Book Review

The Shack

Best-selling book feels like fiction but resembles an unconventional Sunday school lesson

By Drew Halfnight


The Shack: Where Tragedy Confronts Eternity
By William P. Young
(Windblown Media) $15.99


In William P. Young’s debut best-seller The Shack, an Oregon man returns to the site of his youngest daughter’s murder at the hands of a serial killer only to find that the backwoods shack where the killing took place has morphed into a commodious alpine chalet where God, Jesus and the Holy Spirit live.

God appears as a heavy-set black woman who utters clichés like “Sho’ nuff” and “That’s jes’ the way I is” as she tends to her scones. Jesus is a bearded Semite in shirt sleeves, and the Holy Ghost is a “small, distinctively Asian” wraith of a woman. The three engage the aggrieved dad in a series of Socratic dialogues, helping him reconcile his pent-up bitterness through Christian love.

If the reader finds the intrigue at the centre of The Shack a touch lugubrious, the prose under-inspired and the characters less than fully rounded, it’s because these elements are mere vehicles for the book’s doctrine. The Shack looks and feels like fiction but is, in fact, a prolonged and unconventional Sunday school lesson.
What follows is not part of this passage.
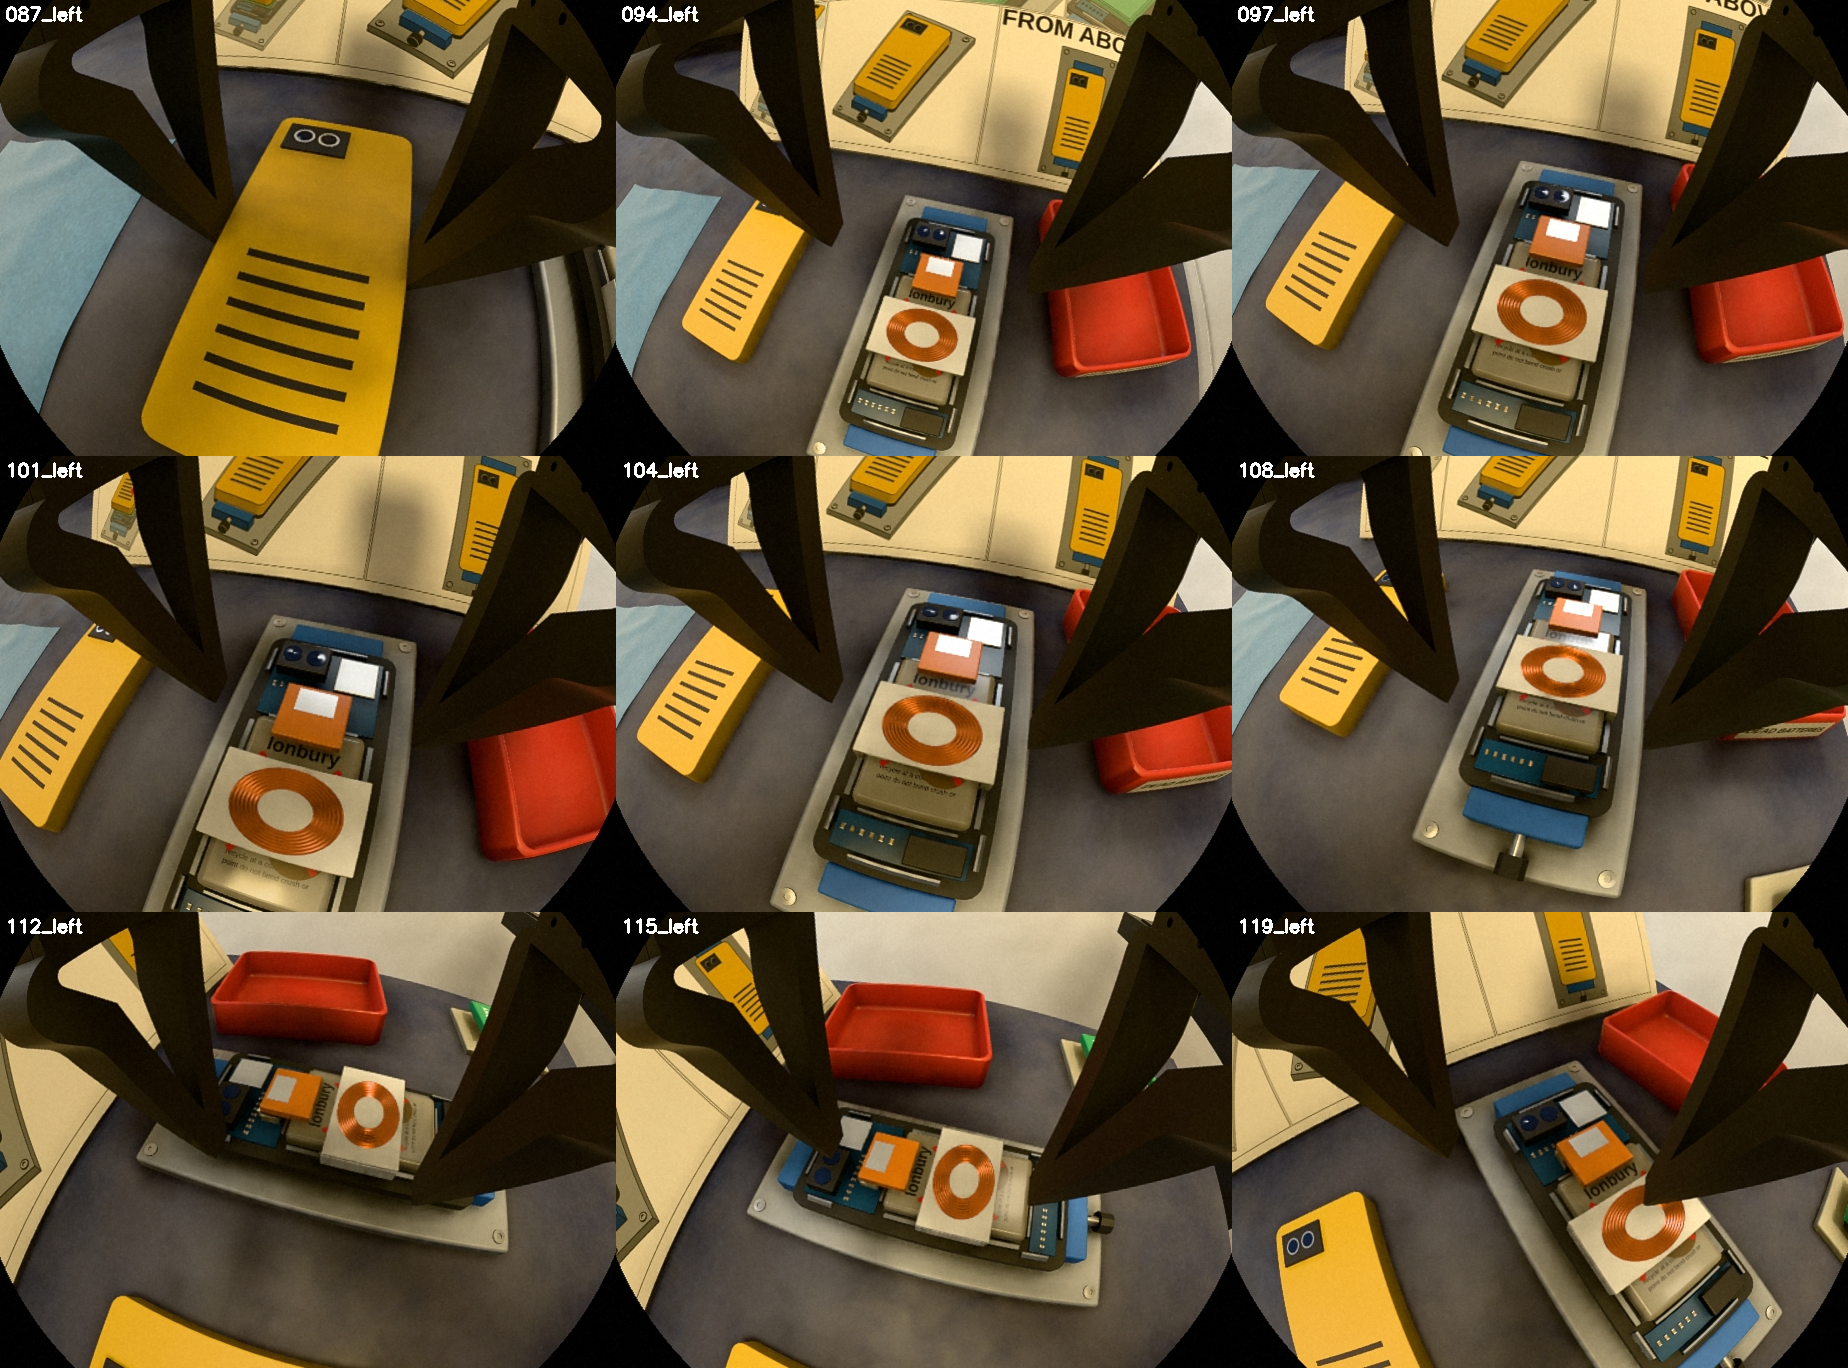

At one point, Jesus rails against the economy, politics and religion, which he dubs the “trinity of terrors.” Among other attempts at theological controversy: the Father and Holy Spirit were on the cross with Jesus; the Trinity does not interrelate hierarchically; God is two-thirds female; and God is a mix of African, Jewish and Asian.

The reader of The Shack will look in vain for narration that does not somehow point back to the author, whose own “great loss” is announced on the back cover. Young’s voice lurks behind every speaking part in this drama. Even his taste in music intrudes in the form of repeated references to Bruce Cockburn.

At some stage, most readers will likely feel alienated from the story — perhaps most acutely during the book’s climax, when Young, in the characters of Jesus and the grieving dad, scorns all man-made systems, looks down on church people who “love Jesus” but have “sold out to religious activity and patriotism” and suggests all people, including “Americans and Iraqis, Jews and Palestinians,” are bound to become sons and daughters of a Christian Father.

On the plus side, Young is well-intentioned and possesses an evolved understanding of his own faith. These factors alone make the pages of The Shack turnable enough.